- Motto: Quid non pro Patria? (Latin) "Why would we not do it for our Country?"

Chief
- Michael Kenneth O’Malley Dewar of that Ilk And Vogrie
- Chief of Clan Dewar
| Septs of Clan Dewar |
| Dewar, Deware, Dewe, Dew, Dure, Due, Dewyer, Dewer, McIndeor, McJarrow |
| Clan branches |
| Dewars of that Ilk And Vogrie (chiefs) Dewar Coigerachs (Highlanders) Dewars of Cambuskenneth Dewars of Dupplin Dewar (Dewar na Ferg) of Perthshire |

= Clan Dewar =

Scottish clan

Clan Dewar is a Scottish clan.

==History==

===Origins of the clan===

====Traditional origins====

As with many Scottish clans a legend exists to demonstrate physical prowess. There is a tradition that a savage wolf was terrorising the district around Heriot and a reward was offered to the man who would despatch the beast. Dewar is said to have achieved this and received his bounty. However it is not known if the lands of Dewar are named after the surname or if the surname is taken from the lands.

====Recorded origins====

The earliest record of an organised family by the name of Dewar is in the Ragman Rolls of 1296, where Thomas and Piers de Deware appear swearing fealty to Edward I of England.

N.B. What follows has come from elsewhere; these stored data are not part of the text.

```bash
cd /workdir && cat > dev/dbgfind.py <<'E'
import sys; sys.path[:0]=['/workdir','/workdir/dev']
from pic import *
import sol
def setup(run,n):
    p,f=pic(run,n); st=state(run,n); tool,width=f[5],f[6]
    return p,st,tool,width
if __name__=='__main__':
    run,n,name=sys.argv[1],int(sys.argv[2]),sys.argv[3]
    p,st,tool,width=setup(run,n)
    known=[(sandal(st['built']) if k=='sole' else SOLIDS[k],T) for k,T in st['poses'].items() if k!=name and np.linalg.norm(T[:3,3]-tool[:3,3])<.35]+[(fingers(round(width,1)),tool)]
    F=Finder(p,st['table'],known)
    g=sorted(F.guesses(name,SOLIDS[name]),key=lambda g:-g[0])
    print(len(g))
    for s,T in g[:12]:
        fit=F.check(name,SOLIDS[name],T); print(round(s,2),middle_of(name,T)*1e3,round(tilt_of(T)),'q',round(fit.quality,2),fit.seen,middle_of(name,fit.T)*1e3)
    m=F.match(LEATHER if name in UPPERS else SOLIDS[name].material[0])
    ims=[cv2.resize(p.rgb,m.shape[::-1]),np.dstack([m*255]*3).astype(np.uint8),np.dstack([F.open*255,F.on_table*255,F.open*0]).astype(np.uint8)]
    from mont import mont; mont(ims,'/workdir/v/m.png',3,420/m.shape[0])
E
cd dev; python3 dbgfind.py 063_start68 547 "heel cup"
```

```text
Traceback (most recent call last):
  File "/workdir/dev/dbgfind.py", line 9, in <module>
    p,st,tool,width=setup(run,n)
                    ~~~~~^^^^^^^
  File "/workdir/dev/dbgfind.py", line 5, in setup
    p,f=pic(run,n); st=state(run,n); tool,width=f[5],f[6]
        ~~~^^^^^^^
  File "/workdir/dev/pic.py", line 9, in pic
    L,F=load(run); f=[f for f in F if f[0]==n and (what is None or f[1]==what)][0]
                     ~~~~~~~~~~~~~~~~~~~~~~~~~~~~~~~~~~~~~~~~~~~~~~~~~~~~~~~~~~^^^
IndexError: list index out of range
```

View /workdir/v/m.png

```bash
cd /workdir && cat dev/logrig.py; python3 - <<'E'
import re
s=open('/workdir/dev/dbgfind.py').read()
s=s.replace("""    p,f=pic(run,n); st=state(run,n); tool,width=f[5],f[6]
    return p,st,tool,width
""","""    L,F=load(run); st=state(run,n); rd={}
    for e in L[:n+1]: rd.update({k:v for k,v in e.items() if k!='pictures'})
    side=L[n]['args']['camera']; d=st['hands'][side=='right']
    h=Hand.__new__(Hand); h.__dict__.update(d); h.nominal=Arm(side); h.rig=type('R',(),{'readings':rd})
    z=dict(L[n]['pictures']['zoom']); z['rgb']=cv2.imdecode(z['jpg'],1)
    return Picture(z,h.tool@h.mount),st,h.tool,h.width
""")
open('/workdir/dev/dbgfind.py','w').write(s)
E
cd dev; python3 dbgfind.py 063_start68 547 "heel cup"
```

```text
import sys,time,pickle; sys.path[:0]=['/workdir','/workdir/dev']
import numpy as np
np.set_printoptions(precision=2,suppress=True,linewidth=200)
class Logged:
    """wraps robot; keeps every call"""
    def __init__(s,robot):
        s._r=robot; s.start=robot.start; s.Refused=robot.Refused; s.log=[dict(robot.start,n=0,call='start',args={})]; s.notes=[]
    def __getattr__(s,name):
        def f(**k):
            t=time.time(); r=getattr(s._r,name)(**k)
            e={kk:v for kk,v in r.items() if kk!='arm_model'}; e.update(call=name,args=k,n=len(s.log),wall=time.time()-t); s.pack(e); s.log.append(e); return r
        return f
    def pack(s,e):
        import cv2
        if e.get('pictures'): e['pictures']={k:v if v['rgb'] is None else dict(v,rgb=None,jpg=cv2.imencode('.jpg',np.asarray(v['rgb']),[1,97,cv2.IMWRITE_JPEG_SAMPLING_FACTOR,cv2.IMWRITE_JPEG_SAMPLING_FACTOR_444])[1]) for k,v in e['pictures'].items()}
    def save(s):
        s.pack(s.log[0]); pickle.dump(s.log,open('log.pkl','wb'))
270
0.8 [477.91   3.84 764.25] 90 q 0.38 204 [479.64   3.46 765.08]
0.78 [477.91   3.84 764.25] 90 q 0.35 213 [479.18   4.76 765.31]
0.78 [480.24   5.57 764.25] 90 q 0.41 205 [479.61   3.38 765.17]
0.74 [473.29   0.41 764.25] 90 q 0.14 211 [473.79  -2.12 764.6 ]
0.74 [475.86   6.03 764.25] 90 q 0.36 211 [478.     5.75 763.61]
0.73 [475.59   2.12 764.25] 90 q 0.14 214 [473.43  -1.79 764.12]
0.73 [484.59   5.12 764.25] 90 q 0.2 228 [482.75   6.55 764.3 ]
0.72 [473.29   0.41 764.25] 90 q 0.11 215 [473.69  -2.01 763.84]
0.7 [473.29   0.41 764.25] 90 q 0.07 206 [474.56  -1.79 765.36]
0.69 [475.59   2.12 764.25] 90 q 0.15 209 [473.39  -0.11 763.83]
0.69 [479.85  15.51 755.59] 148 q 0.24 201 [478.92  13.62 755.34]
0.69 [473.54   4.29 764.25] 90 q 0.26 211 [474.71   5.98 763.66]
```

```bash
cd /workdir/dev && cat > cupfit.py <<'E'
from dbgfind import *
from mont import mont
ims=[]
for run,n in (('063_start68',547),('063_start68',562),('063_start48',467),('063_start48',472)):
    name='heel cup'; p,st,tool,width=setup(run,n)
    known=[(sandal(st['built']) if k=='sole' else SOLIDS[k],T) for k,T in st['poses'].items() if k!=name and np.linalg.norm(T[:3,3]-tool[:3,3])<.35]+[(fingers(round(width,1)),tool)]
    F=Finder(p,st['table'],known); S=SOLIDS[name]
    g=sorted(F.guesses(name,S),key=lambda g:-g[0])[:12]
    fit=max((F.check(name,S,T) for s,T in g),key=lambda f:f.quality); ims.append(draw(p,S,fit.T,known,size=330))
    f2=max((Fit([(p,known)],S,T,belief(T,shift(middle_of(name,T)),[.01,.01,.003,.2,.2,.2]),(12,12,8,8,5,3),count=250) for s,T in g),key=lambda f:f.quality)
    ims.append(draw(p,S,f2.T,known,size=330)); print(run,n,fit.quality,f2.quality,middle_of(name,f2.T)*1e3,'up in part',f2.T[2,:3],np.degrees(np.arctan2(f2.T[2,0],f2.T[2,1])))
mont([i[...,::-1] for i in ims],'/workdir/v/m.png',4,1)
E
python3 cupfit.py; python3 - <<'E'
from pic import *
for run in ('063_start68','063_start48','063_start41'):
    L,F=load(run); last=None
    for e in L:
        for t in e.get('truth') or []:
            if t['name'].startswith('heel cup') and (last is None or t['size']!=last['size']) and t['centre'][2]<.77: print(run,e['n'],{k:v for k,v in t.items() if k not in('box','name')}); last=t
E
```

Lord Borthwick granted a charter for the lands of Dewar to William Dewar in 1474. This Dewar family were known as of that Ilk and rose to prominence, appearing in various charters in the sixteenth and seventeenth centuries. William Dewar sold the lands of Dewar and moved to Carrington that was nearby. From this William Dewar descend the chiefly line of Clan Dewar.

===Wars of Scottish Independence===

A derivation of the name in Scottish Gaelic is Deoradh which means pilgrim. The most distinguished of five Highland families by the name Dewar were the Dewar Coigerachs who were custodians of the Staff of St Fillan. The staff was carried at the Battle of Bannockburn in support of Robert the Bruce in 1314. The priceless artefact of the early Celtic church is now held in the National Museum of Scotland in Edinburgh.

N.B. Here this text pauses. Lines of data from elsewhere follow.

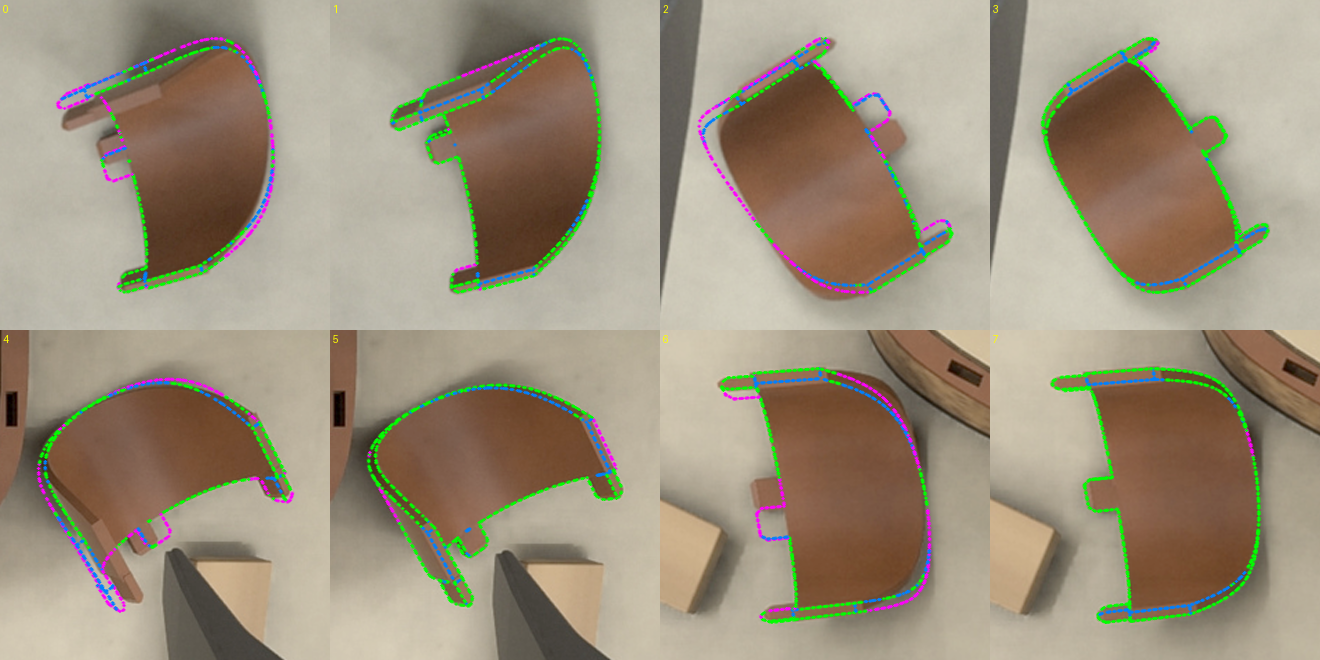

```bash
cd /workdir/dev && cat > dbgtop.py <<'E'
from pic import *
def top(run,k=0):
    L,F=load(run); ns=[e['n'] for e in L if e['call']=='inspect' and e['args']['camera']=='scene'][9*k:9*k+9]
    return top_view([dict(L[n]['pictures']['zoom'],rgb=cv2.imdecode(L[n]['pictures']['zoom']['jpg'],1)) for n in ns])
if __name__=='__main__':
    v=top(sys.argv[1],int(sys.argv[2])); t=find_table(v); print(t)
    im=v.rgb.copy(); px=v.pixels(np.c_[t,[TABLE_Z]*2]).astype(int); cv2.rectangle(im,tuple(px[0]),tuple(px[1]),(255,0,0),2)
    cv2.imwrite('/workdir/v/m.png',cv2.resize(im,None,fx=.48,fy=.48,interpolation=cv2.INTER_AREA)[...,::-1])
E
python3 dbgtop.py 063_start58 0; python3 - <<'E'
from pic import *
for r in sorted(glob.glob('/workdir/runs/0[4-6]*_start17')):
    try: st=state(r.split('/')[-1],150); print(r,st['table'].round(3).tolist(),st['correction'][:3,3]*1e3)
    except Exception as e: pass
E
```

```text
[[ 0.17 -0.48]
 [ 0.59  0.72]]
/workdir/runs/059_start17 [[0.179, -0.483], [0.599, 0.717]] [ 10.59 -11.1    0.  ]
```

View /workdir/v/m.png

===17th and 18th centuries===

A branch of the Clan Dewar, the Dewars of Cambuskenneth were established by at least the 17th century, although Dewars are recorded in nearby Stirling, which was a Royal Burgh, from as early as 1483. John Dewar, son of Patrick Dewar of Cambuskenneth was fined £50 in 1710 for causing blood and riot.

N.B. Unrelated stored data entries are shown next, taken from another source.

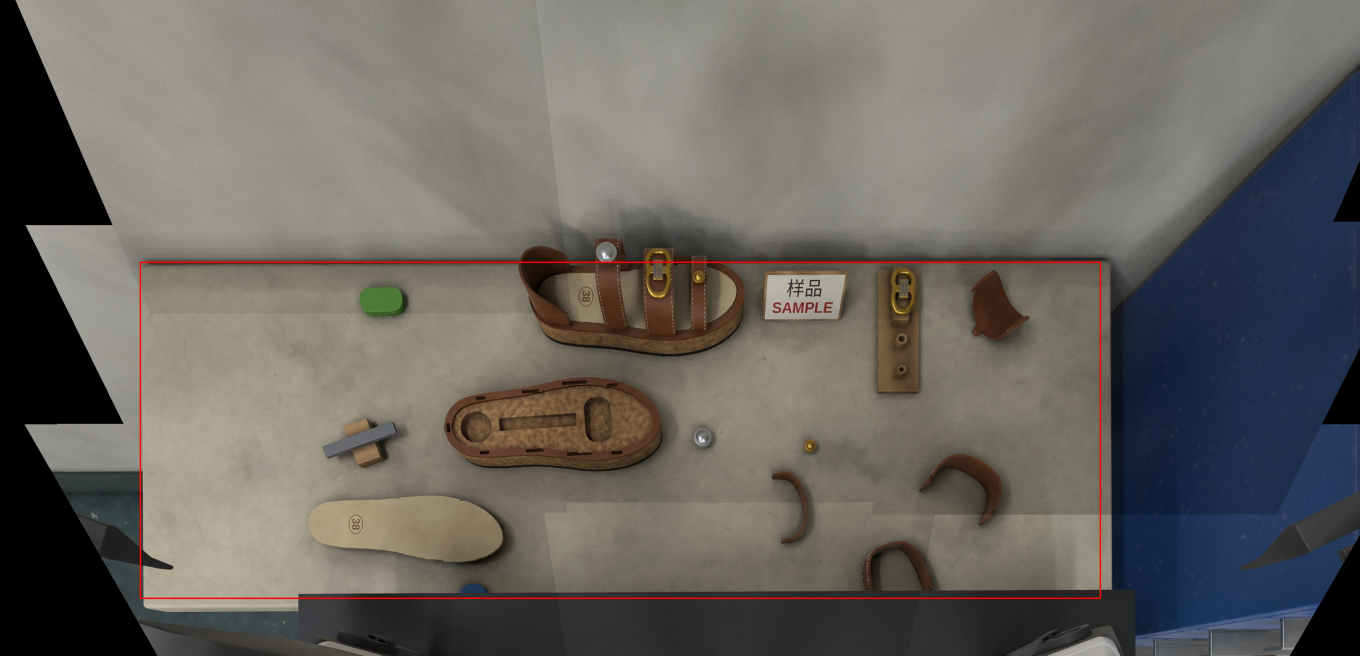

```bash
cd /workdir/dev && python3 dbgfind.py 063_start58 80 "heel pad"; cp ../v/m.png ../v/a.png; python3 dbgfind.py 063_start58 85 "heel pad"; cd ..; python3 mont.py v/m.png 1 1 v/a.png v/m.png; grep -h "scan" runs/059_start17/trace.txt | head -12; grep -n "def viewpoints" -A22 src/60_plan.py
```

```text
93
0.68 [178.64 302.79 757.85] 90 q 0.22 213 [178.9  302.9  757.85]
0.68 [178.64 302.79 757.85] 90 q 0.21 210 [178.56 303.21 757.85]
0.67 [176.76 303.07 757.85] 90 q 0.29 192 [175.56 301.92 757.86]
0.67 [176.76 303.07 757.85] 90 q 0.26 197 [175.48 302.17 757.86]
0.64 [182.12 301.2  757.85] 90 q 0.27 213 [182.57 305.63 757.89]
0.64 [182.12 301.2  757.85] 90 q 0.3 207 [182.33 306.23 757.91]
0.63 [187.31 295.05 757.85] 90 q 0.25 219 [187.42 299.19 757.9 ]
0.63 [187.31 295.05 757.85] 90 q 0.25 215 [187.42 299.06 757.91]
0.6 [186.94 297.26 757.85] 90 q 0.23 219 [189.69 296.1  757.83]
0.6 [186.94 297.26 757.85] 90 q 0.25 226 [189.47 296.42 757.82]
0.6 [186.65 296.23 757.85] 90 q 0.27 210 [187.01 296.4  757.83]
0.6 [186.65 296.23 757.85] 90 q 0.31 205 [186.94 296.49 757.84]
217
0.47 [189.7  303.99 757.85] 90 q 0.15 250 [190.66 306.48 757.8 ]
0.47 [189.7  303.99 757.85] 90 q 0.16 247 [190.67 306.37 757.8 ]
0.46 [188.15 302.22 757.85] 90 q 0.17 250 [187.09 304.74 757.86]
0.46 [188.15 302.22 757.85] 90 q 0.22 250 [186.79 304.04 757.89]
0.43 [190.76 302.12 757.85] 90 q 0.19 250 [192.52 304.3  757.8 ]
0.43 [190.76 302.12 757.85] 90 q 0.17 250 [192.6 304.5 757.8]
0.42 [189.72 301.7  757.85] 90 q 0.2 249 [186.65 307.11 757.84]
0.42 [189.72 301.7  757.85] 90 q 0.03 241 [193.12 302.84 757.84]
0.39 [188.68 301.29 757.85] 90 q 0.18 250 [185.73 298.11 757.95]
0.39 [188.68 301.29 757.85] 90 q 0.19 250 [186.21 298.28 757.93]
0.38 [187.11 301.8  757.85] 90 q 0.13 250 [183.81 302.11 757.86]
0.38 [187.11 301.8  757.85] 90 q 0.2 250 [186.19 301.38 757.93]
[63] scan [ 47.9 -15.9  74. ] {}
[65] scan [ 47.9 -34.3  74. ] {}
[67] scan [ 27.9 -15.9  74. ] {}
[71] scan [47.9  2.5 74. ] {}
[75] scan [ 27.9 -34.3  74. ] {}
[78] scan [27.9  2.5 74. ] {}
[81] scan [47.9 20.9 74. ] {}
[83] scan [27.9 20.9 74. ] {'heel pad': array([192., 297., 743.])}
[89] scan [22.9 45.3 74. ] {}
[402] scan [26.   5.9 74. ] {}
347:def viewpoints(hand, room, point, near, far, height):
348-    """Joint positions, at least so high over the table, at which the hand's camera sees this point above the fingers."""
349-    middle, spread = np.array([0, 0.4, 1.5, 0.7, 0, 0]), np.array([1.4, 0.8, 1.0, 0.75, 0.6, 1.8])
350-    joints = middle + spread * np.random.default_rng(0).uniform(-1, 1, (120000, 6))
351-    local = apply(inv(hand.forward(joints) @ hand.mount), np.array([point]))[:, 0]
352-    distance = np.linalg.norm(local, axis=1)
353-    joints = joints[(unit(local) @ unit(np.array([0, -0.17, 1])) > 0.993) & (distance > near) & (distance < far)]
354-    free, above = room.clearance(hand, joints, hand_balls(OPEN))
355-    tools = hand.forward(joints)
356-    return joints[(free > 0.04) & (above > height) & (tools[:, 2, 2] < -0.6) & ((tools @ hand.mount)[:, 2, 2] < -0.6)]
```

The chiefly line of the Clan Dewar, the Dewars of that Ilk, became successful merchants and in 1719 purchased the barony and estate of Vogrie near Gorebridge. The representation of this family had passed to James Dewar who was a nephew of William Dewar of that Ilk.

===19th and 20th centuries===

The Vogrie estates were a hive of industry, and a flourishing coal mine was sited there in the mid-19th century, as well as Scotland's first gunpowder mill. The fifth Laird of Vogrie lived in India where he was a High Court Judge. He died in 1869 and was succeeded by his brother, Alexander Dewar, sixth of Vogrie who served in the Bengal cavalry. The mansion house of Vogrie was built by Alexander, sixth Laird, although the estate has shrunk from 2,000 to around 250 acre.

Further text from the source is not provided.